Normal pregnancy raises renal plasma flow and glomerular filtration, lowers serum creatinine, and increases urinary protein modestly. When baseline kidney function is reduced, these adaptations are blunted, and the hyperfiltration demand can accelerate decline. Reduced function and pre-existing proteinuria or hypertension predispose to superimposed pre-eclampsia, fetal growth restriction, and preterm birth, with risk rising as the stage of chronic kidney disease worsens. A central diagnostic challenge is that worsening proteinuria and hypertension may reflect either progression of the underlying renal disease or superimposed pre-eclampsia, because the two overlap clinically.

Clinical relevance

Understanding how kidney disease and pregnancy interact informs referral, the intensity of antenatal surveillance, and pre-conception counselling. This entry is reference orientation to the condition and its physiology; it does not provide creatinine or proteinuria thresholds, drug guidance, or delivery-timing recommendations for any individual.

Epidemiology

Outcomes worsen with advancing stage of chronic kidney disease and with the presence of hypertension and proteinuria; even mild disease is associated with increased risk of hypertensive complications and preterm birth relative to pregnancies without renal disease, as summarised in the UK clinical practice guideline and contemporary reviews.

History

Pregnancy was historically discouraged in women with significant kidney disease because of poor outcomes, but improvements in antenatal surveillance, blood-pressure management, and dialysis and transplantation broadened what is considered feasible.
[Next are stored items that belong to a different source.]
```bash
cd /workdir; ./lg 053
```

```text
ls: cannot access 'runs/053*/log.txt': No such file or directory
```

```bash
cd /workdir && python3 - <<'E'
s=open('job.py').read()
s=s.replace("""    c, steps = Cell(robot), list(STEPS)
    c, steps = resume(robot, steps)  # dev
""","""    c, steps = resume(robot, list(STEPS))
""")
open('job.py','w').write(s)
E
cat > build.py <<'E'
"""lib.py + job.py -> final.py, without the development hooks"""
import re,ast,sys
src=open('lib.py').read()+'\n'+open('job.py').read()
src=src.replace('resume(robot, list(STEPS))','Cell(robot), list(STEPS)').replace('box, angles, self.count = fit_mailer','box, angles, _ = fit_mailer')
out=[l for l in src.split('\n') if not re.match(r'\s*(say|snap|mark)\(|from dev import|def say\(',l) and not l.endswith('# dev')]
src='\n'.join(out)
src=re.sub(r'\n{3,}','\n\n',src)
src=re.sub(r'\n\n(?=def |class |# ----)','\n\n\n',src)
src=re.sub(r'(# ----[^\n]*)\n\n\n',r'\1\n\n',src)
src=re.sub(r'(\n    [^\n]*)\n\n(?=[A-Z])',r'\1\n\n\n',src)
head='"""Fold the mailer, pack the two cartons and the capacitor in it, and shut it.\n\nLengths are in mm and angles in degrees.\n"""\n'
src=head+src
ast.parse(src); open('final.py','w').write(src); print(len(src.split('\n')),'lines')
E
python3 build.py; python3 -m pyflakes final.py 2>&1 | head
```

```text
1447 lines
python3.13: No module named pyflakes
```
The 2019 UK clinical practice guideline on pregnancy and renal disease consolidated this evidence into a structured reference.

Related topics

Seminal works

  • wiles-2019

Frequently asked questions

Does pregnancy normally change kidney function?
Yes. In normal pregnancy renal blood flow and glomerular filtration increase and serum creatinine falls; impaired kidneys may not adapt in the same way, which is part of why kidney disease raises pregnancy risk.
Why is it hard to tell renal disease progression from pre-eclampsia?
Both can present with rising blood pressure and proteinuria in the later half of pregnancy, so distinguishing worsening of the underlying kidney disease from superimposed pre-eclampsia can be clinically difficult.